Negri E, Tzonou A, Beral V, Lagiou P, Trichopoulos D, Parazzini F, Franceschi S, Booth M, La Vecchia C
Istituto di Ricerche Farmacologiche Mario Negri, Milan, Italy.
Int J Cancer. 1999 Mar 15;80(6):848-51. doi: 10.1002/(sici)1097-0215(19990315)80:6<848::aid-ijc8>3.0.co;2-e.
The relationship between hormonal therapy for menopause (hormone replacement therapy, HRT) and the risk of epithelial ovarian cancer was evaluated in a collaborative re-analysis of 4 European case-control studies, 2 conducted in Greece and 1 each in Italy and the United Kingdom, including a total of 1,470 ovarian cancer cases and 3,271 hospital controls. Odds ratios (ORs) for HRT use were derived after allowance for study centre, age, socio-economic level, parity, menopausal status, type of menopause, age at menopause and oral contraceptive use. Overall, 109 (8.0%) ovarian cancer cases and 146 (4.7%) controls had ever used HRT, corresponding to an adjusted OR of 1.71 (95% confidence interval 1.30-2.25). The point estimates of the OR were 1.77 in the first Greek study, 1.40 in the second Greek study, 1.66 in the Italian study and 1.68 in the British study. Adjustment for possible confounders, including menopausal status, type of menopause, age at menopause and oral contraceptive use, slightly increased the OR. Limiting the analysis to women with information on relevant aspects of HRT use revealed a weak positive association with duration and some evidence that the excess relative risk for ovarian cancer declined with time since last use. These findings are compatible with a promoting effect of HRT in ovarian carcinogenesis. It is also possible, however, that the positive association reflects chance or selective administration of HRT to high-risk individuals, since until recently in Europe HRT was prescribed mainly for alleviation of peri-menopausal symptoms.
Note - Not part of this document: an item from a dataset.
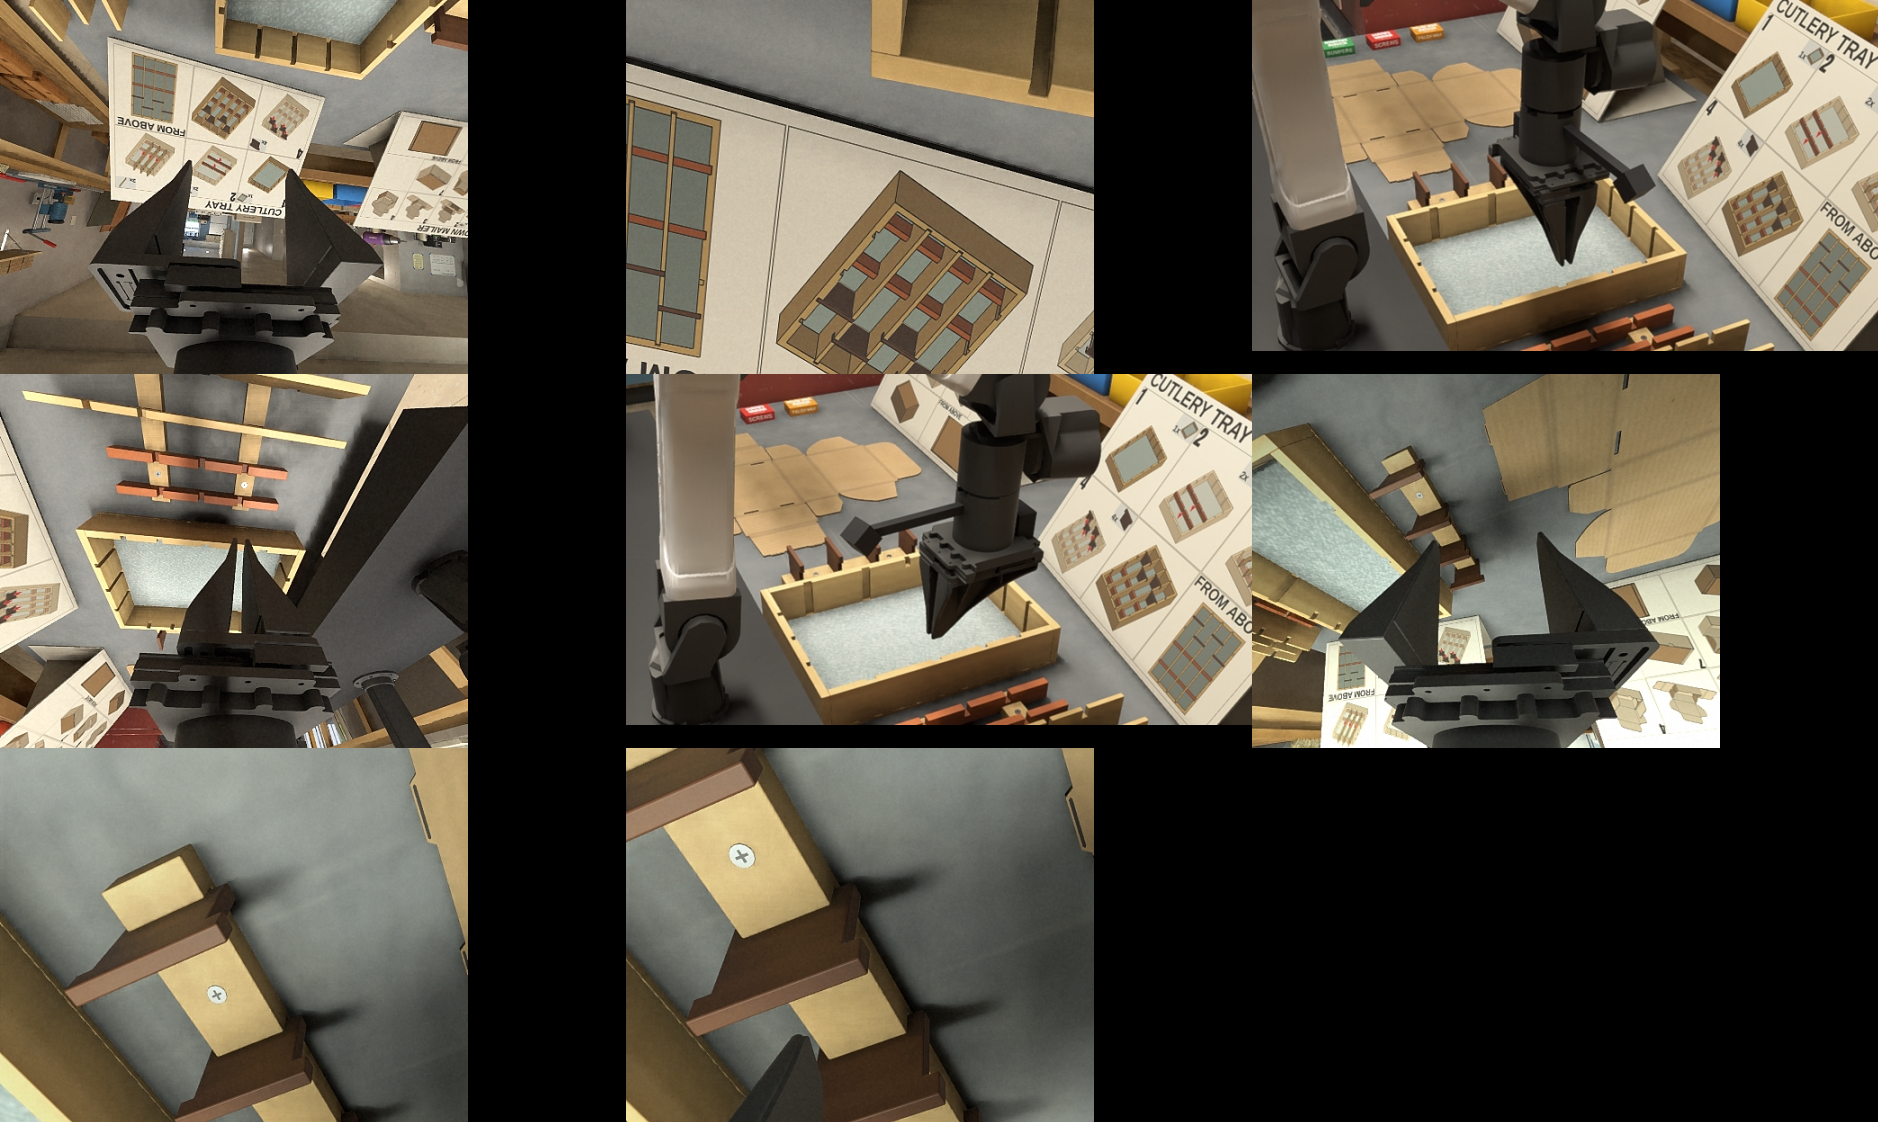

在对4项欧洲病例对照研究进行的一项合作重新分析中,评估了更年期激素治疗(激素替代疗法,HRT)与上皮性卵巢癌风险之间的关系。其中2项研究在希腊进行,1项在意大利进行,1项在英国进行,总共纳入了1470例卵巢癌病例和3271例医院对照。在考虑研究中心、年龄、社会经济水平、产次、绝经状态、绝经类型、绝经年龄和口服避孕药使用情况后,得出了使用HRT的比值比(OR)。总体而言,109例(8.0%)卵巢癌病例和146例(4.7%)对照曾使用过HRT,对应的调整后OR为1.71(95%置信区间1.30 - 2.25)。在第一项希腊研究中,OR的点估计值为1.77,第二项希腊研究中为1.40,意大利研究中为1.66,英国研究中为1.68。对包括绝经状态、绝经类型、绝经年龄和口服避孕药使用情况等可能的混杂因素进行调整后,OR略有增加。将分析局限于具有HRT使用相关方面信息的女性,发现与使用持续时间呈弱正相关,并且有一些证据表明,自上次使用HRT以来,卵巢癌的超额相对风险随时间下降。这些发现与HRT在卵巢癌发生过程中的促进作用相符。然而,也有可能这种正相关反映的是偶然性,或者是对高危个体选择性使用HRT,因为直到最近在欧洲,HRT主要是为缓解围绝经期症状而开具的。